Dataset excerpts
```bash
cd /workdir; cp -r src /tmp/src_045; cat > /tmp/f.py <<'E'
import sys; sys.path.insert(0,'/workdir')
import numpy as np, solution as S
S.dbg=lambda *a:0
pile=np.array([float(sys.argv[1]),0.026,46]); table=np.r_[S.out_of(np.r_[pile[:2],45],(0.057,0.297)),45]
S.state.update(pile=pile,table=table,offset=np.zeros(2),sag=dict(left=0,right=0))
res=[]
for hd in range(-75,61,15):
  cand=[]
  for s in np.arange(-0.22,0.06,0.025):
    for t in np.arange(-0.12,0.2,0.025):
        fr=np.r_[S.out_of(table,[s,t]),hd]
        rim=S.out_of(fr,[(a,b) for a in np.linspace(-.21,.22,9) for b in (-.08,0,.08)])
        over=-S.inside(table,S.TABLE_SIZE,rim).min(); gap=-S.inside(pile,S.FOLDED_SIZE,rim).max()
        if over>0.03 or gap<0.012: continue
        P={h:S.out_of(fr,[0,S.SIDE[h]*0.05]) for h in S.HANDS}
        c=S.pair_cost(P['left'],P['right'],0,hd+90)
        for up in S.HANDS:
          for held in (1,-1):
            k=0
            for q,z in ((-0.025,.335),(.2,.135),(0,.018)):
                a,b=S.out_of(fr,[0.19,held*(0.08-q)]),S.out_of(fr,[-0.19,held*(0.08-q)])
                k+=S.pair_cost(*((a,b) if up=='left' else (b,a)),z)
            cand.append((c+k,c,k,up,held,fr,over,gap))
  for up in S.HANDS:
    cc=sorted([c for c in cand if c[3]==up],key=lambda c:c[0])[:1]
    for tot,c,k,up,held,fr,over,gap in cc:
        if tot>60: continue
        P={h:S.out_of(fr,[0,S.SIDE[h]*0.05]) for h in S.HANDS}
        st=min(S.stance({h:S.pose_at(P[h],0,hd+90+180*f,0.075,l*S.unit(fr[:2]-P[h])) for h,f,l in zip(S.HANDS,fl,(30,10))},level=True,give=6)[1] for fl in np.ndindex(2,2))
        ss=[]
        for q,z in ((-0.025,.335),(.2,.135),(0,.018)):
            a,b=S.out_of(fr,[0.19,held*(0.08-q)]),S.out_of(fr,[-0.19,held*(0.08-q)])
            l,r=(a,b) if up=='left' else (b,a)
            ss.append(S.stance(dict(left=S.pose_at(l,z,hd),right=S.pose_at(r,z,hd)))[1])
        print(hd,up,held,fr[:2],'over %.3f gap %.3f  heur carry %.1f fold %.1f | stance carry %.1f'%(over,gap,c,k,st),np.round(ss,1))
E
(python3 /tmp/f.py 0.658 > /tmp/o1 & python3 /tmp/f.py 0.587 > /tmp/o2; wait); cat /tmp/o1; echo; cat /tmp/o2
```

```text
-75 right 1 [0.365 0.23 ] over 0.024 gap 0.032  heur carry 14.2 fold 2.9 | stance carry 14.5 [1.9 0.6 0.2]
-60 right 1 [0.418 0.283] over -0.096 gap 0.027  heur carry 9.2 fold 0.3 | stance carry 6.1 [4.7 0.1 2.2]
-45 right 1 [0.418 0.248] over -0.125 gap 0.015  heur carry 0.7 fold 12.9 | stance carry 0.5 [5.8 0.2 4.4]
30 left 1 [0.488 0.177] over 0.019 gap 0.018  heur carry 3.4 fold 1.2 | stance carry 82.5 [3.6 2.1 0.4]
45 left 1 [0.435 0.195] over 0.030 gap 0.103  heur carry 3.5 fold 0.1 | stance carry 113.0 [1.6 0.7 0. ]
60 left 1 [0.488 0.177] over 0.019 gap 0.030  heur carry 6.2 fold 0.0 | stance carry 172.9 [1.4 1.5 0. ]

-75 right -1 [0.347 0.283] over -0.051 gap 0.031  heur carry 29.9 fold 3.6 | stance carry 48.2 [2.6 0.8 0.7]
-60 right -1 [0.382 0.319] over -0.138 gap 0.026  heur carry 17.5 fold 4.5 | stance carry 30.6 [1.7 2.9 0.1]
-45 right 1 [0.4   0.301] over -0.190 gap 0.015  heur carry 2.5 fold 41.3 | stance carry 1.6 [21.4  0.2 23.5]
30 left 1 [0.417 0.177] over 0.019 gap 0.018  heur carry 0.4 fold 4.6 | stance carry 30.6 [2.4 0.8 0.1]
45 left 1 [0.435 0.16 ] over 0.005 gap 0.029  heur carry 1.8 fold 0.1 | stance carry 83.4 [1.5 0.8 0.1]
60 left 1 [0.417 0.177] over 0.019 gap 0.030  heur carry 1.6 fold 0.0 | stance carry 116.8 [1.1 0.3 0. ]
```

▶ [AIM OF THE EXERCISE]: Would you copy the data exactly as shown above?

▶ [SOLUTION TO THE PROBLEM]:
```bash
cd /workdir; cp -r src /tmp/src_045; cat > /tmp/f.py <<'E'
import sys; sys.path.insert(0,'/workdir')
import numpy as np, solution as S
S.dbg=lambda *a:0
pile=np.array([float(sys.argv[1]),0.026,46]); table=np.r_[S.out_of(np.r_[pile[:2],45],(0.057,0.297)),45]
S.state.update(pile=pile,table=table,offset=np.zeros(2),sag=dict(left=0,right=0))
res=[]
for hd in range(-75,61,15):
  cand=[]
  for s in np.arange(-0.22,0.06,0.025):
    for t in np.arange(-0.12,0.2,0.025):
        fr=np.r_[S.out_of(table,[s,t]),hd]
        rim=S.out_of(fr,[(a,b) for a in np.linspace(-.21,.22,9) for b in (-.08,0,.08)])
        over=-S.inside(table,S.TABLE_SIZE,rim).min(); gap=-S.inside(pile,S.FOLDED_SIZE,rim).max()
        if over>0.03 or gap<0.012: continue
        P={h:S.out_of(fr,[0,S.SIDE[h]*0.05]) for h in S.HANDS}
        c=S.pair_cost(P['left'],P['right'],0,hd+90)
        for up in S.HANDS:
          for held in (1,-1):
            k=0
            for q,z in ((-0.025,.335),(.2,.135),(0,.018)):
                a,b=S.out_of(fr,[0.19,held*(0.08-q)]),S.out_of(fr,[-0.19,held*(0.08-q)])
                k+=S.pair_cost(*((a,b) if up=='left' else (b,a)),z)
            cand.append((c+k,c,k,up,held,fr,over,gap))
  for up in S.HANDS:
    cc=sorted([c for c in cand if c[3]==up],key=lambda c:c[0])[:1]
    for tot,c,k,up,held,fr,over,gap in cc:
        if tot>60: continue
        P={h:S.out_of(fr,[0,S.SIDE[h]*0.05]) for h in S.HANDS}
        st=min(S.stance({h:S.pose_at(P[h],0,hd+90+180*f,0.075,l*S.unit(fr[:2]-P[h])) for h,f,l in zip(S.HANDS,fl,(30,10))},level=True,give=6)[1] for fl in np.ndindex(2,2))
        ss=[]
        for q,z in ((-0.025,.335),(.2,.135),(0,.018)):
            a,b=S.out_of(fr,[0.19,held*(0.08-q)]),S.out_of(fr,[-0.19,held*(0.08-q)])
            l,r=(a,b) if up=='left' else (b,a)
            ss.append(S.stance(dict(left=S.pose_at(l,z,hd),right=S.pose_at(r,z,hd)))[1])
        print(hd,up,held,fr[:2],'over %.3f gap %.3f  heur carry %.1f fold %.1f | stance carry %.1f'%(over,gap,c,k,st),np.round(ss,1))
E
(python3 /tmp/f.py 0.658 > /tmp/o1 & python3 /tmp/f.py 0.587 > /tmp/o2; wait); cat /tmp/o1; echo; cat /tmp/o2
```

```text
-75 right 1 [0.365 0.23 ] over 0.024 gap 0.032  heur carry 14.2 fold 2.9 | stance carry 14.5 [1.9 0.6 0.2]
-60 right 1 [0.418 0.283] over -0.096 gap 0.027  heur carry 9.2 fold 0.3 | stance carry 6.1 [4.7 0.1 2.2]
-45 right 1 [0.418 0.248] over -0.125 gap 0.015  heur carry 0.7 fold 12.9 | stance carry 0.5 [5.8 0.2 4.4]
30 left 1 [0.488 0.177] over 0.019 gap 0.018  heur carry 3.4 fold 1.2 | stance carry 82.5 [3.6 2.1 0.4]
45 left 1 [0.435 0.195] over 0.030 gap 0.103  heur carry 3.5 fold 0.1 | stance carry 113.0 [1.6 0.7 0. ]
60 left 1 [0.488 0.177] over 0.019 gap 0.030  heur carry 6.2 fold 0.0 | stance carry 172.9 [1.4 1.5 0. ]

-75 right -1 [0.347 0.283] over -0.051 gap 0.031  heur carry 29.9 fold 3.6 | stance carry 48.2 [2.6 0.8 0.7]
-60 right -1 [0.382 0.319] over -0.138 gap 0.026  heur carry 17.5 fold 4.5 | stance carry 30.6 [1.7 2.9 0.1]
-45 right 1 [0.4   0.301] over -0.190 gap 0.015  heur carry 2.5 fold 41.3 | stance carry 1.6 [21.4  0.2 23.5]
30 left 1 [0.417 0.177] over 0.019 gap 0.018  heur carry 0.4 fold 4.6 | stance carry 30.6 [2.4 0.8 0.1]
45 left 1 [0.435 0.16 ] over 0.005 gap 0.029  heur carry 1.8 fold 0.1 | stance carry 83.4 [1.5 0.8 0.1]
60 left 1 [0.417 0.177] over 0.019 gap 0.030  heur carry 1.6 fold 0.0 | stance carry 116.8 [1.1 0.3 0. ]
```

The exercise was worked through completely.